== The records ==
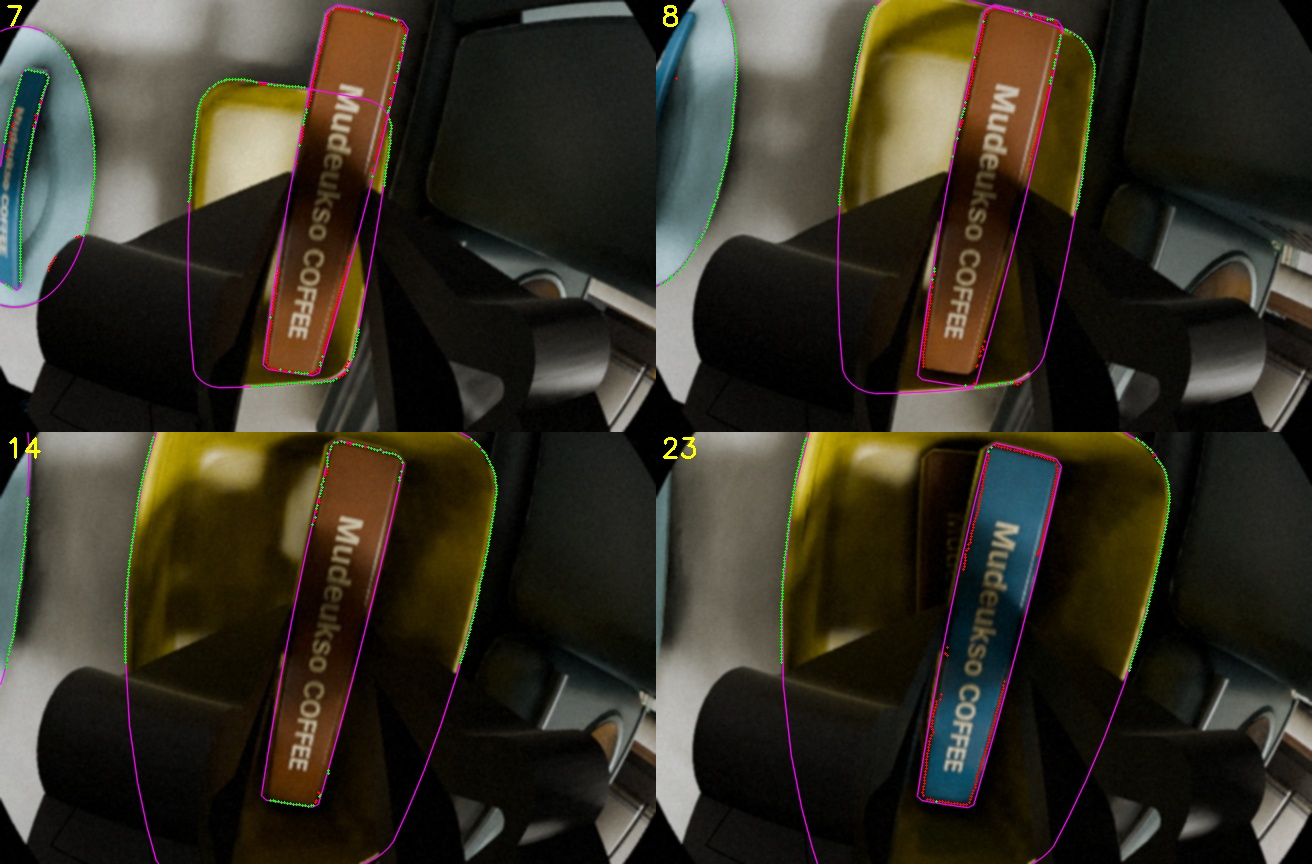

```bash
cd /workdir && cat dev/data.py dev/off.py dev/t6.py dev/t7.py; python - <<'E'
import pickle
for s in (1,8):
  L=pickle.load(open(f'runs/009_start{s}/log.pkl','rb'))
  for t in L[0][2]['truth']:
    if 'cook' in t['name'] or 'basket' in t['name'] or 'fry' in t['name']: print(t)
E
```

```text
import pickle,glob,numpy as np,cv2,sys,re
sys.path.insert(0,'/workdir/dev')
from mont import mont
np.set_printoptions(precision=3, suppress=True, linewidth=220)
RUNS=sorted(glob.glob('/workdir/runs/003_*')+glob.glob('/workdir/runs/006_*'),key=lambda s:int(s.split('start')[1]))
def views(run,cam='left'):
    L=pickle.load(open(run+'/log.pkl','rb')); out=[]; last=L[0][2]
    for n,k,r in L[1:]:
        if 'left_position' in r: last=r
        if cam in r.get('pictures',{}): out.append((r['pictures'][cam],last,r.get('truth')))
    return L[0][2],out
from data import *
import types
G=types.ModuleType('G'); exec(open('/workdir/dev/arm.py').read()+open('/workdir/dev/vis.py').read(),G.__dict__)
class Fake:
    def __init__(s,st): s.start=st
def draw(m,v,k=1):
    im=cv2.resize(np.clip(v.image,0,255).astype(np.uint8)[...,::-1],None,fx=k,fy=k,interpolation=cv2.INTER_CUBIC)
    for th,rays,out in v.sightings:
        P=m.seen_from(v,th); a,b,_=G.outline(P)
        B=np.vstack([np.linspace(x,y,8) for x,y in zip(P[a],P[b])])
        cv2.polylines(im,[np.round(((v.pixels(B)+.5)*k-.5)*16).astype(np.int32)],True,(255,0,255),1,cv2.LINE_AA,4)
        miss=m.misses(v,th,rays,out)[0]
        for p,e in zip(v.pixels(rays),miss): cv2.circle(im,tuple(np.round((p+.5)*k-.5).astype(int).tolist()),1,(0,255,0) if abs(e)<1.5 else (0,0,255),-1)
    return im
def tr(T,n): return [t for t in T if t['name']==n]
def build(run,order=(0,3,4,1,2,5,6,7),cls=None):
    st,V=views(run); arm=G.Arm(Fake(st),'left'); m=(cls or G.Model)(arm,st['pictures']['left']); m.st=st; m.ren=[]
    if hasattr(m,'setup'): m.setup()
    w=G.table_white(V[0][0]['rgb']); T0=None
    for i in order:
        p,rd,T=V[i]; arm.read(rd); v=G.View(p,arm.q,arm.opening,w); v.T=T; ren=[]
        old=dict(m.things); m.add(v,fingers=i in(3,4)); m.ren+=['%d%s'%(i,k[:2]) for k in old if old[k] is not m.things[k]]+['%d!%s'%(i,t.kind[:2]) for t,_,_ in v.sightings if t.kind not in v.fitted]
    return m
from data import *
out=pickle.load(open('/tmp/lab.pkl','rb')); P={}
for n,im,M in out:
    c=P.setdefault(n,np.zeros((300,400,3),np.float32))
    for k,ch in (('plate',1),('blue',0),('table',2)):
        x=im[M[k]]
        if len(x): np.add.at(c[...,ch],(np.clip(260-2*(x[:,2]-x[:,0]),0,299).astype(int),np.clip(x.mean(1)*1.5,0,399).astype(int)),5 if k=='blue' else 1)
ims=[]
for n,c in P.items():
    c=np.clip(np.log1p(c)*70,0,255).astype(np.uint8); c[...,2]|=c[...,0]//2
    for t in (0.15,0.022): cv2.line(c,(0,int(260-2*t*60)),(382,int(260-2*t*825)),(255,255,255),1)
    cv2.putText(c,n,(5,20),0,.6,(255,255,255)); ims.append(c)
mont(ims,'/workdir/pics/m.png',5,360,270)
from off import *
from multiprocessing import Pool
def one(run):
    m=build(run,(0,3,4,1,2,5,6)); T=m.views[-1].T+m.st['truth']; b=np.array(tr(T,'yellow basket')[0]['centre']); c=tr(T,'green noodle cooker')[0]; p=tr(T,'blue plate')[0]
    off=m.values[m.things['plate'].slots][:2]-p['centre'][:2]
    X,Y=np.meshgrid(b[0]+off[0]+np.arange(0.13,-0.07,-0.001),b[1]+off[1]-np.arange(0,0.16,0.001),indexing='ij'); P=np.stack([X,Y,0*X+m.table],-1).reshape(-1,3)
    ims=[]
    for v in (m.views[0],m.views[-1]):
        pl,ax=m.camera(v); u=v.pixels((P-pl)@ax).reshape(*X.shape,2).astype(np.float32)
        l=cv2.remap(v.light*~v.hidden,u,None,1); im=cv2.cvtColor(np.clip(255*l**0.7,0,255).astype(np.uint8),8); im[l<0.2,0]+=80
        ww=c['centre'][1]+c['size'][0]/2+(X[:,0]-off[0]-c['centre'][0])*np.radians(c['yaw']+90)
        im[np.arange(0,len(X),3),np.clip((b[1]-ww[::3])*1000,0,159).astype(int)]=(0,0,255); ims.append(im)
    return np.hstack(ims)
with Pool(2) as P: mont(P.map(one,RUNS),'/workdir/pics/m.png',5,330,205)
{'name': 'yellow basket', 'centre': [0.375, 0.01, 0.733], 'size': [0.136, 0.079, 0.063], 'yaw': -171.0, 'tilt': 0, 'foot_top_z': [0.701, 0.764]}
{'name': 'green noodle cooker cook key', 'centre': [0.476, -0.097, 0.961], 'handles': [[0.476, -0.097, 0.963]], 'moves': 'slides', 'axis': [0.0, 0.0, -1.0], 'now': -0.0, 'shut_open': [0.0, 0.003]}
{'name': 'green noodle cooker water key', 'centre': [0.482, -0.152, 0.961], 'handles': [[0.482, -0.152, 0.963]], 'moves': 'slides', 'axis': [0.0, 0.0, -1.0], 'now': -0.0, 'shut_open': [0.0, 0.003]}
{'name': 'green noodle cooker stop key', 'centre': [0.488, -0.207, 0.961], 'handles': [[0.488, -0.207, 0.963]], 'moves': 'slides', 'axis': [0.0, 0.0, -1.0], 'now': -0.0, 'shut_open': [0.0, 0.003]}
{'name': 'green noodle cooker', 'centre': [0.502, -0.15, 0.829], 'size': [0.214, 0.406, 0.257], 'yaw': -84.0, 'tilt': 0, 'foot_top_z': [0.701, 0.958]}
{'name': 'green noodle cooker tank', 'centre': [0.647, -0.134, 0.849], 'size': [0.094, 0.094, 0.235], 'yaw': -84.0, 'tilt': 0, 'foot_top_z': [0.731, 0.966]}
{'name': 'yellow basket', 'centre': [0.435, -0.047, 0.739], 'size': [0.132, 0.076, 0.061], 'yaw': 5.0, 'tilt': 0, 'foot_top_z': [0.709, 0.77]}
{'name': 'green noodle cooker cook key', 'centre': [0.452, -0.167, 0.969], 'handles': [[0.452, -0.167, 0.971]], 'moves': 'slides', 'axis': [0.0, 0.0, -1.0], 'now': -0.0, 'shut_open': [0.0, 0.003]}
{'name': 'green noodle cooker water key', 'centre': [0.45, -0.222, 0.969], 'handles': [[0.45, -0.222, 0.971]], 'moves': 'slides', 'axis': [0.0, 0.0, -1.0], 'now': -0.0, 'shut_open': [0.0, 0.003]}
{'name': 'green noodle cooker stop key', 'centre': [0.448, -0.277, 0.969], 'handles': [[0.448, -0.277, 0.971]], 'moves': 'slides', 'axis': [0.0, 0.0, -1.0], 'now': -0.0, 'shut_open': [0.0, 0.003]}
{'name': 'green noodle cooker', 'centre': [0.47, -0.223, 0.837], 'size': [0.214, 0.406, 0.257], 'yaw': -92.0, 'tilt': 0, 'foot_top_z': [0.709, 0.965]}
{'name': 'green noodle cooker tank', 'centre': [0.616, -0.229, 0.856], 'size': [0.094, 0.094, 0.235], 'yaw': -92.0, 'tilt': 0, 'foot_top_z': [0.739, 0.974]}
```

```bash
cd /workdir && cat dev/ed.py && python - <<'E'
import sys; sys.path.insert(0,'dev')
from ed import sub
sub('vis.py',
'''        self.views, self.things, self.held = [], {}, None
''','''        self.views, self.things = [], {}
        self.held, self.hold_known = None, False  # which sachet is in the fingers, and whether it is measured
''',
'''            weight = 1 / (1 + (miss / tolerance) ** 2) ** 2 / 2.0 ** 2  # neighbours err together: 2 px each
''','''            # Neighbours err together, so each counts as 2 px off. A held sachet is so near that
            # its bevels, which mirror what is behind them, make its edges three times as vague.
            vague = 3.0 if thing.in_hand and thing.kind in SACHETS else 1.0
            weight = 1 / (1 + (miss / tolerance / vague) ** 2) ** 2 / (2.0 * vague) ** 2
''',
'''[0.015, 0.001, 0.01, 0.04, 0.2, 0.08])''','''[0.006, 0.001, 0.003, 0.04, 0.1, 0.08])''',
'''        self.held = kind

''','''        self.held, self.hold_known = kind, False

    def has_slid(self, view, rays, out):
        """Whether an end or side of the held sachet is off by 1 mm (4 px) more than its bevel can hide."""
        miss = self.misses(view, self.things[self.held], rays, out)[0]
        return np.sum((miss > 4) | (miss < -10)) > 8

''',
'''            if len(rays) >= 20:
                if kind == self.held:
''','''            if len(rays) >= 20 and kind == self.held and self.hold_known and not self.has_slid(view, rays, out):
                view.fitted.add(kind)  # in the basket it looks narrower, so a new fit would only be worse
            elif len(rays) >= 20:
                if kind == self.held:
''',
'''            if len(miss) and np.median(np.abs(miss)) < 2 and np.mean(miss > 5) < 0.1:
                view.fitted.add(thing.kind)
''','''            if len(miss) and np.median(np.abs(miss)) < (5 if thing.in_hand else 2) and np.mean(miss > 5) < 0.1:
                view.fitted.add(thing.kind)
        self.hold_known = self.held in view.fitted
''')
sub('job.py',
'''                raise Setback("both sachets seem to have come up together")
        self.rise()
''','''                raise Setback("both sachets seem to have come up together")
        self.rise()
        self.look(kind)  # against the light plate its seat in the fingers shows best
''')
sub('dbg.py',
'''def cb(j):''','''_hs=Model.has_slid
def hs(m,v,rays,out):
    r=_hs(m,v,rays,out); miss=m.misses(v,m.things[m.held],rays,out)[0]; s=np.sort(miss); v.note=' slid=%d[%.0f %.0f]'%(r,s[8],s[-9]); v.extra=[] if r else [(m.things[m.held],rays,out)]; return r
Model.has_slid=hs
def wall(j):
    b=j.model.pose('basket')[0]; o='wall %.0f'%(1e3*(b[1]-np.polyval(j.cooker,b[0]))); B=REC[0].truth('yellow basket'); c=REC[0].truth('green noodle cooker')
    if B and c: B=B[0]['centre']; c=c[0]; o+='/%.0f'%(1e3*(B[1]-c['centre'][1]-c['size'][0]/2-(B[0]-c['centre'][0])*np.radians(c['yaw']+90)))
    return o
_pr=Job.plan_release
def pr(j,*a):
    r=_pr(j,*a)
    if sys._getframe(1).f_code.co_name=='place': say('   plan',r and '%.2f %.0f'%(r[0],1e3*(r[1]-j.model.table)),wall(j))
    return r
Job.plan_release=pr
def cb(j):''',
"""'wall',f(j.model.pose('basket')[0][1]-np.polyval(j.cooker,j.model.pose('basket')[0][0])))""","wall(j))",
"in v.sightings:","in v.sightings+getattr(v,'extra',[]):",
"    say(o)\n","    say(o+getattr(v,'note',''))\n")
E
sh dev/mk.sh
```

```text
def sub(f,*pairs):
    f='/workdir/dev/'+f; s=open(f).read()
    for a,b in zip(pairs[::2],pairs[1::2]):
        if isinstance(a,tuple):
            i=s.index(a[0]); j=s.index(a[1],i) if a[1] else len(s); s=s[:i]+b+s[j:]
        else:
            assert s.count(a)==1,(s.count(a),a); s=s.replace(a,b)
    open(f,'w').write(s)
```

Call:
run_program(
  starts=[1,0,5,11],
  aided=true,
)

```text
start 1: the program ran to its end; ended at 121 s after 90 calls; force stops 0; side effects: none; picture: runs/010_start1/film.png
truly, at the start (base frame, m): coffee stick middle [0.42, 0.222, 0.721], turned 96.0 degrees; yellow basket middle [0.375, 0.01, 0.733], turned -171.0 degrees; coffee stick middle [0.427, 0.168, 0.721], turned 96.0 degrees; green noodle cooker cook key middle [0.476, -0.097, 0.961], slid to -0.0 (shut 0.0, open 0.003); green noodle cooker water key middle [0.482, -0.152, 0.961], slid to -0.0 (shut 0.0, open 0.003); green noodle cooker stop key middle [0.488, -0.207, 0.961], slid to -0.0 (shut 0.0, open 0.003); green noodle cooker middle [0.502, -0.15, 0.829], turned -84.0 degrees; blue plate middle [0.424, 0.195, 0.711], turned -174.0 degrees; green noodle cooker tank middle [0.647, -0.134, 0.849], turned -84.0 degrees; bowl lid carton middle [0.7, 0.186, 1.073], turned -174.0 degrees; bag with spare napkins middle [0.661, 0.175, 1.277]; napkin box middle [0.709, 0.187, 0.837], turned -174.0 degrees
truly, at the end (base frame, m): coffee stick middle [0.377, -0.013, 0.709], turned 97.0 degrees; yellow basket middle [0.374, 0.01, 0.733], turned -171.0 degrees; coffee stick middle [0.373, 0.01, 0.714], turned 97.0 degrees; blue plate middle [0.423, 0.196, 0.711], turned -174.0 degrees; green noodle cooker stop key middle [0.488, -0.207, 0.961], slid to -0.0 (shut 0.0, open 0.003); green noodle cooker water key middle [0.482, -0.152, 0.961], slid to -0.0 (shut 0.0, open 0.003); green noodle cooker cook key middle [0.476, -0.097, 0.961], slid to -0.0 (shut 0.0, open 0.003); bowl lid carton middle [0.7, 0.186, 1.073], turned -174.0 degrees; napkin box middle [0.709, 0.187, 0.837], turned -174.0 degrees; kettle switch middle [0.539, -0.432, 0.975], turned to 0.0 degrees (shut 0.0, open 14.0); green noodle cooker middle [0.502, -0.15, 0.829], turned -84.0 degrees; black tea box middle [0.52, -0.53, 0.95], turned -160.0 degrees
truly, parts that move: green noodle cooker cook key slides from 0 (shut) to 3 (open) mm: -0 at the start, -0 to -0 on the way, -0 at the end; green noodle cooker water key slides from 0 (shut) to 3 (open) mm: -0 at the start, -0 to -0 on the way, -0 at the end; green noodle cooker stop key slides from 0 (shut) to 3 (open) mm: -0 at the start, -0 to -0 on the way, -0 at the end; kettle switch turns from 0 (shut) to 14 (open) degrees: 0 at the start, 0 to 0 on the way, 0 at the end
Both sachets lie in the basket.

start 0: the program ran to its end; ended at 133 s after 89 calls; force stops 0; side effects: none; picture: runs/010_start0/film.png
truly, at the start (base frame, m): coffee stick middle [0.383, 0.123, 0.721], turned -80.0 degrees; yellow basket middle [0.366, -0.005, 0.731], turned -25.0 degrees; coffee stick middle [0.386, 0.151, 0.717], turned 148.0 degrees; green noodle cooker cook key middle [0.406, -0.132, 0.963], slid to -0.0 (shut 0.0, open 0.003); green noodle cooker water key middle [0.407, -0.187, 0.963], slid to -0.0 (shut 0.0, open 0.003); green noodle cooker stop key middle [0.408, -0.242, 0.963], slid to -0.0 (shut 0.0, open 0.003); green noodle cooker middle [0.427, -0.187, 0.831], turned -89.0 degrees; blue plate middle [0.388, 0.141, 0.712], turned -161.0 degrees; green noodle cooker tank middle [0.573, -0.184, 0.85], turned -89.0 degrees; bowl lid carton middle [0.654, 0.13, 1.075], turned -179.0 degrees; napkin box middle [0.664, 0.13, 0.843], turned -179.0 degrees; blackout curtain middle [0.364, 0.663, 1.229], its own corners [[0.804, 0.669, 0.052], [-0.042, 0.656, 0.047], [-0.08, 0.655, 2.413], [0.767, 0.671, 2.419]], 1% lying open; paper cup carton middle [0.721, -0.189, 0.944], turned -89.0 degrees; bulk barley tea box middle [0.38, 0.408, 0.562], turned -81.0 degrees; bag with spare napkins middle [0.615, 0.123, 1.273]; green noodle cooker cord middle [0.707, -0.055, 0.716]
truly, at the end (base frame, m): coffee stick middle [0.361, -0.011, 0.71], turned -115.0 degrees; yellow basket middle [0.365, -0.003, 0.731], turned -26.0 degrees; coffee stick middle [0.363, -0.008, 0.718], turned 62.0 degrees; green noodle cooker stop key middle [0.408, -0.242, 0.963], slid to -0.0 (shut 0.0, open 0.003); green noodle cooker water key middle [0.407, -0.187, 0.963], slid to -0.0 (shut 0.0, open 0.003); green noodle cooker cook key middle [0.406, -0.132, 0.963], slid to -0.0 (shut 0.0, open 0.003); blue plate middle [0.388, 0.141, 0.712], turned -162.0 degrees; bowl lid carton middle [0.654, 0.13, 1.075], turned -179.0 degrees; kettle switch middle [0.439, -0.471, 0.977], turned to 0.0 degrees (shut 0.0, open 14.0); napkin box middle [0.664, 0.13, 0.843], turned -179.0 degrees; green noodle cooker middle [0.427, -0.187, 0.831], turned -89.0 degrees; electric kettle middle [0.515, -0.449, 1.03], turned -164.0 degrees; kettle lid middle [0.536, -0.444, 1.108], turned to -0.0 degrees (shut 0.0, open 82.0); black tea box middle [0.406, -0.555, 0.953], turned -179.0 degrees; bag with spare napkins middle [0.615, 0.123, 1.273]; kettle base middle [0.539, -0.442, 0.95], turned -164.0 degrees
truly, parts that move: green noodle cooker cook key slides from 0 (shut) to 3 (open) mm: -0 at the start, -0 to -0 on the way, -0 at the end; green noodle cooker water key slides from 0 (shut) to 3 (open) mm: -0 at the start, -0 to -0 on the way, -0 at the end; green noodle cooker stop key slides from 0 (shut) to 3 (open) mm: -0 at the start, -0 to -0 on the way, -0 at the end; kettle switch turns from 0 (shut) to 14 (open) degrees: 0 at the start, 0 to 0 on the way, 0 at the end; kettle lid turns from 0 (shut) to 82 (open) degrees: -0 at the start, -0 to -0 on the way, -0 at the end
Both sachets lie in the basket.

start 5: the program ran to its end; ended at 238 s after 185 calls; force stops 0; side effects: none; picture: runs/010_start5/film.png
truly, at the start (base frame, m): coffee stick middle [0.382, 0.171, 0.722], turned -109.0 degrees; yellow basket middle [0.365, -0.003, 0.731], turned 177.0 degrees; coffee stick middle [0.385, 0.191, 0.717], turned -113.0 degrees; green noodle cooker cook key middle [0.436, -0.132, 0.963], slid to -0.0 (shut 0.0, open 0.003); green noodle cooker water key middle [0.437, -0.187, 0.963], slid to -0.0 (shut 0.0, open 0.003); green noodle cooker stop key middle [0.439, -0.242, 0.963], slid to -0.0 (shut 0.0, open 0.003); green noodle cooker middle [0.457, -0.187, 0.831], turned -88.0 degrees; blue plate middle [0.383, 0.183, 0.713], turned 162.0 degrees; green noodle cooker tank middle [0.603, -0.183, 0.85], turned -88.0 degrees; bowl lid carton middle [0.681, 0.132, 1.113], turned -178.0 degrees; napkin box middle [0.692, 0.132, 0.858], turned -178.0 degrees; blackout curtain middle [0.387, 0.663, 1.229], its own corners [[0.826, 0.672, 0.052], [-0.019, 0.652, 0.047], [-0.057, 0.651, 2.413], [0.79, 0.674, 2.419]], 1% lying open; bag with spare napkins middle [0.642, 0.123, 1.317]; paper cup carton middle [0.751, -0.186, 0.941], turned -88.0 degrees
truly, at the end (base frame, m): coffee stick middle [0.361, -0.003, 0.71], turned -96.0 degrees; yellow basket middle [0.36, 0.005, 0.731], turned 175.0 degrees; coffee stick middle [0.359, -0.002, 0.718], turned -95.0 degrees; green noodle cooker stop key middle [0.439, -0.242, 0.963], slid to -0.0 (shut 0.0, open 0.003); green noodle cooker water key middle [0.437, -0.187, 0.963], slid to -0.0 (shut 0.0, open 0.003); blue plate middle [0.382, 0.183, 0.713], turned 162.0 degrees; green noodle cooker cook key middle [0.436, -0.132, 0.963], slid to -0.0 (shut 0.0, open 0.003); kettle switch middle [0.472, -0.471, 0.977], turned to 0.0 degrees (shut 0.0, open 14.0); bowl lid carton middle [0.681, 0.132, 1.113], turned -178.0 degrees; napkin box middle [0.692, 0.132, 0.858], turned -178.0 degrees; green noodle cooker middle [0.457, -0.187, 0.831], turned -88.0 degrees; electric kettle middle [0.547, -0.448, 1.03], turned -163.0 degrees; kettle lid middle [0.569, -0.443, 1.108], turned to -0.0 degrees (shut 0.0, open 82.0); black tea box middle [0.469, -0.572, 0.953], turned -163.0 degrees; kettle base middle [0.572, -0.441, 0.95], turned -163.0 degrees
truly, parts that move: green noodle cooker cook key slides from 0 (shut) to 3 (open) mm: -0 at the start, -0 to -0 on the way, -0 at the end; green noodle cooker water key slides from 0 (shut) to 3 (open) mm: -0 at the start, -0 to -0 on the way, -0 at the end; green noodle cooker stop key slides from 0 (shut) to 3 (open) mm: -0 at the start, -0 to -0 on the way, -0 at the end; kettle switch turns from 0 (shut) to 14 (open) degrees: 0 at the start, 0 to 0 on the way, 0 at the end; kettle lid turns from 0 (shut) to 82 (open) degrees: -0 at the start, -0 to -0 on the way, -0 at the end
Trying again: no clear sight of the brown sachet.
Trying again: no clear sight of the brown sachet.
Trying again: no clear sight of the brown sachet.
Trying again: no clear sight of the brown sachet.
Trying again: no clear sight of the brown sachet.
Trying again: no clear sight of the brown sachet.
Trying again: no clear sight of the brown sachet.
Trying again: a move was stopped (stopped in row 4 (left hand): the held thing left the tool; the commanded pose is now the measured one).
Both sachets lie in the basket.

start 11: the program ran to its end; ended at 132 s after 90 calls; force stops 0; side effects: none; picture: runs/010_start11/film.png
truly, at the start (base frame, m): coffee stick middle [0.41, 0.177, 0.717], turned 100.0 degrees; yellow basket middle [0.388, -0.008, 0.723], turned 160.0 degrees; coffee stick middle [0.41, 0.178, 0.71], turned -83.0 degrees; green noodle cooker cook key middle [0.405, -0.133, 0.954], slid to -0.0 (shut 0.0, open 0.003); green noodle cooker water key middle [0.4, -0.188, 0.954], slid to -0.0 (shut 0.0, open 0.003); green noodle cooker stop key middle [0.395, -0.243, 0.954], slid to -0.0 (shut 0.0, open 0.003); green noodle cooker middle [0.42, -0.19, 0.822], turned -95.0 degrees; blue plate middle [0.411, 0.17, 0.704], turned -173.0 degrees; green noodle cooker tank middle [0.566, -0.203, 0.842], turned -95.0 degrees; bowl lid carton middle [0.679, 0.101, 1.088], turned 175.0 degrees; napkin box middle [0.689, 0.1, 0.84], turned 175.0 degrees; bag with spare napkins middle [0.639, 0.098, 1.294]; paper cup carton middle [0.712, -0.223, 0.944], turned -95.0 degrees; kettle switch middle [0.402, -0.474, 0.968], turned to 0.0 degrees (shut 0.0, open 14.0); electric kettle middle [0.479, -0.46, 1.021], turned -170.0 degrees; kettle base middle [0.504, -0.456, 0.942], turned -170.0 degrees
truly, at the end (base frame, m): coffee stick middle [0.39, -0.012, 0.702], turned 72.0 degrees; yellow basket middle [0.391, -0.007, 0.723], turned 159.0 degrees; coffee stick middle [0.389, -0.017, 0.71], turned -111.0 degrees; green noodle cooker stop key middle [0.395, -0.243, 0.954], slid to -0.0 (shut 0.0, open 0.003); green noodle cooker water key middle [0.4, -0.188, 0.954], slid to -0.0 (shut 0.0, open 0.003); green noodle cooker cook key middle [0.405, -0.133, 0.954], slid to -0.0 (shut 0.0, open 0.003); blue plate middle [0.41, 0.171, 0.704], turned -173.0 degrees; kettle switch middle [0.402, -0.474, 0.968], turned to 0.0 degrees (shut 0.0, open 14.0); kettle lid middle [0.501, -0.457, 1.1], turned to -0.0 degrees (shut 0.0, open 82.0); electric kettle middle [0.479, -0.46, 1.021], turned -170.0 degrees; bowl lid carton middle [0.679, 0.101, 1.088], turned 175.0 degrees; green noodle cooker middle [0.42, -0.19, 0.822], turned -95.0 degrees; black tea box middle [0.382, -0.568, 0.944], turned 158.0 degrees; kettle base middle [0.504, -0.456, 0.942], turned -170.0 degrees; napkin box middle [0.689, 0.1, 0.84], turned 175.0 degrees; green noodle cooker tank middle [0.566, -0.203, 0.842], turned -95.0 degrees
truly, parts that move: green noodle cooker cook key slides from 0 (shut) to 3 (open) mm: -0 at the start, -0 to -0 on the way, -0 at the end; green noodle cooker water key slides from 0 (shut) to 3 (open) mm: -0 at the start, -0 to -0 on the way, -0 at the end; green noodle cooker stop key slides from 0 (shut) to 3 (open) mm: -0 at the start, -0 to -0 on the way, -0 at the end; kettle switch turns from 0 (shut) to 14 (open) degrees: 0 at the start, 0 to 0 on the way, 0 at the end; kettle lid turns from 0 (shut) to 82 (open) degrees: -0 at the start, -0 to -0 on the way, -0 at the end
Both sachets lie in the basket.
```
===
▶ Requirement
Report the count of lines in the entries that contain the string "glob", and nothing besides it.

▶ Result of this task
2